At Dot Cod, it has not all gone perfectly. The restaurant has its share of elderly regulars, some of whom were pretty peeved that the fish they had been eating for years had disappeared off the menu.
“If you tell someone who is 60 or 70 years old that analysis shows the levels of the fish they like will be very low in 20 or 30 years, they aren’t that concerned,” Gouldsbury admits. The restaurant had to accept losing a handful of long-time customers.
But he believes the restaurant has gained as many regulars as a result of its efforts, besides also raising awareness of an important issue. That said, the restaurant has not yet shifted entirely to a sustainable menu, but it is working away at the issue.

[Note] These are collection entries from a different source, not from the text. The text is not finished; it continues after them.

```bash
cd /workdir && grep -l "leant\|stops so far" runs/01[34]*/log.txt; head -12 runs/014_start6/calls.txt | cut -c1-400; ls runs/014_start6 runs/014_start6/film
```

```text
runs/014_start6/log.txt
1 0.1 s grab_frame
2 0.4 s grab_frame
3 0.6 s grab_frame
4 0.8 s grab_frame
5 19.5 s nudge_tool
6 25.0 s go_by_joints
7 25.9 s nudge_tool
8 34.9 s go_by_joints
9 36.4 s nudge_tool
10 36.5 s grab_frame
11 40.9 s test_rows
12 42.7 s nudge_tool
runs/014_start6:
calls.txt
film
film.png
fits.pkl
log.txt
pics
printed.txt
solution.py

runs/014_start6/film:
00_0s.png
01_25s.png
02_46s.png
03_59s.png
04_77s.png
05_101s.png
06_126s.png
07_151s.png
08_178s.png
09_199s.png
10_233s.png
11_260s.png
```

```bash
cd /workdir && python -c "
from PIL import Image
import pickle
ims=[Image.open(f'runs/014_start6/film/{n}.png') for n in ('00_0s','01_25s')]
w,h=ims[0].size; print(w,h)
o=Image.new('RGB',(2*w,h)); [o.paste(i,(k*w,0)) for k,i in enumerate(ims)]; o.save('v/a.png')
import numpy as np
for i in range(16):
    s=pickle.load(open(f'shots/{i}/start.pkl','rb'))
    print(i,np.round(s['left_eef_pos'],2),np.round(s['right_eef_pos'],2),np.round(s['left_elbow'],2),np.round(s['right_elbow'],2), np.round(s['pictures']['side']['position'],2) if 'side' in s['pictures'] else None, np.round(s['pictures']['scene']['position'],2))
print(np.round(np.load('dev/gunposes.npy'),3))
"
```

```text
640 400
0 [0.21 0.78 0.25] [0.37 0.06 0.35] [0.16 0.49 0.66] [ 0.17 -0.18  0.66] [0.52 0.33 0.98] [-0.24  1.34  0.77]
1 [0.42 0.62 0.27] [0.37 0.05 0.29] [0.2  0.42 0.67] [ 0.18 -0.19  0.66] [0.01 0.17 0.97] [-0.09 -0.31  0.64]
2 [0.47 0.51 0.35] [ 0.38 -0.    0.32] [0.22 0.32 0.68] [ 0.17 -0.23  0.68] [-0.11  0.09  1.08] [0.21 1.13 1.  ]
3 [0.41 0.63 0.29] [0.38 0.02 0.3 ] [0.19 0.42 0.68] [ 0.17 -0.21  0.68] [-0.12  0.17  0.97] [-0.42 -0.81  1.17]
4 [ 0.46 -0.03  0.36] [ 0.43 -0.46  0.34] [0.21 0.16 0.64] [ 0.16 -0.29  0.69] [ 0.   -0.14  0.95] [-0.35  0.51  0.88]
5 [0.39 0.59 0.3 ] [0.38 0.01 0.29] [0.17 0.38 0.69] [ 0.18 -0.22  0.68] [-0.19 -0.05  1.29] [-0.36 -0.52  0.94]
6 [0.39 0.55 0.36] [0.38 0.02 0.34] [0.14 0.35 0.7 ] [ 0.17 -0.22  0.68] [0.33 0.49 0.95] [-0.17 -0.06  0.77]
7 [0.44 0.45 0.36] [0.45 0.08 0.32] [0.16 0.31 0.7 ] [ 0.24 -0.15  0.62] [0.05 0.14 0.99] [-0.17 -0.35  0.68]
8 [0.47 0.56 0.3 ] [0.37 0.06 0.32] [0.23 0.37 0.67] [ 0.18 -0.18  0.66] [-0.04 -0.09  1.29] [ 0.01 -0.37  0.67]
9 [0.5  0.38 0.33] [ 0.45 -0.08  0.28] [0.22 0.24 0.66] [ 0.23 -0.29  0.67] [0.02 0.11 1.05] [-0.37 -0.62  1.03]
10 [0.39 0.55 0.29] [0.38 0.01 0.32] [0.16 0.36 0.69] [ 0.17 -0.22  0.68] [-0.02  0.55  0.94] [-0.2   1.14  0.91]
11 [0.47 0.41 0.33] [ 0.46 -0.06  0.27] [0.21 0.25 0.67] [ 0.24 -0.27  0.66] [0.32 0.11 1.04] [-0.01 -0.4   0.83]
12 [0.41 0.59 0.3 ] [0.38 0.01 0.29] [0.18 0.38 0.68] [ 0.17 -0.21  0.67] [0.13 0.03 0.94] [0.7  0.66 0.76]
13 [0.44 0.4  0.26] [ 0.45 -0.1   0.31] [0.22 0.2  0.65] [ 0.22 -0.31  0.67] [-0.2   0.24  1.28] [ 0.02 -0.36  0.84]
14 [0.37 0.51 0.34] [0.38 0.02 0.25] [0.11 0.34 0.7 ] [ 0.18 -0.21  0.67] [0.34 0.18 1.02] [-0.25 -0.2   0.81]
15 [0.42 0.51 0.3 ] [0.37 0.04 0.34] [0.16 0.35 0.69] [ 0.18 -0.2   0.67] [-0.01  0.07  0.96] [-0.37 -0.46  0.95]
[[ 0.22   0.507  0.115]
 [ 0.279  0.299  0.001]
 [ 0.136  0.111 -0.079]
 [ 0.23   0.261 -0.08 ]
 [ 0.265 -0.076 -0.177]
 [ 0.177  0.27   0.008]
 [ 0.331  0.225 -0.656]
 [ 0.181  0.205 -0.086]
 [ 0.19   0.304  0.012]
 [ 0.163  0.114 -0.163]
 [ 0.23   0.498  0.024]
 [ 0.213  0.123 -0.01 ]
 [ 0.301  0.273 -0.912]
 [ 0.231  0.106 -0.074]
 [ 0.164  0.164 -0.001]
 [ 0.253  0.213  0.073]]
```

“Bit by bit, I’m looking to introduce more sustainable fish,” Gouldsbury says. Bluefin tuna and Hong Kong grouper have joined orange roughy in the exodus off the menu, in a bid to prevent these overfished species’ joining the exodus of animal species off the planet.
Typically though it is customers, not restaurants, that initiate such change. And at the moment, progress is very slow – you get a lot of blank stares if you start flashing around the WWF’s pocket guide in a Chinese restaurant in Hong Kong, demanding to know where all the grouper came from.
It may take years for the message to get through. But advocates of sustainable fisheries hope the steady drip, drip, drip of questions from informed customers will prompt a change from the people selling the fish.
“In fact, consumers are the educators,” Chu says. He thinks that restaurants and fish sellers probably don’t care the first time they’re quizzed by customers on the origins and farming practices of their seafood. “But after it happens 10 times, maybe they start paying attention.”
The WWF has been lobbying supermarkets in Hong Kong too to start carrying labels denoting which fish is farmed in a sustainable manner. ThreeSixty was the first to sign on and display Marine Stewardship Council logos. According to WWF, the CitySuper and Sogo chains are also participating, but you’d be hard pressed to find any evidence if you look around their stores at the moment.
A recent guide to buying fish put out by ParkNShop, a large Hong Kong supermarket chain, pays attention to recipes but pays no heed to anything to do with sustainability. It includes orange roughy as one of its featured fish – there’s a tasty suggested dish with citrus sauce. But the guide notes only that the fish has a “mild and delicate flavour, moist with large-flaked meat,” without noting it is on the WWF’s ‘Avoid’ list.
Resigned to losing some old timers, Gouldsbury is now targeting younger customers as the way to get the message across. The very youngest customers, in fact. That’s why this March, the executive chef was dressed in full chefs whites, lecturing 12 pre-teens on how to cook Alaskan black cod with penne and tomato sauce.
As the kids prepare their meal, they vary in their attention to detail. Some seem happy just messing around with the tomato sauce. Others are focused on scoring points for presentation. Some are just waiting for the meal to come.
Gouldsbury, WWF and others working on this issue are hoping that the children learn the lessons – and not just the recipes – well. Otherwise in the future they could all be waiting a long, long time indeed between tastes of wild-caught fish.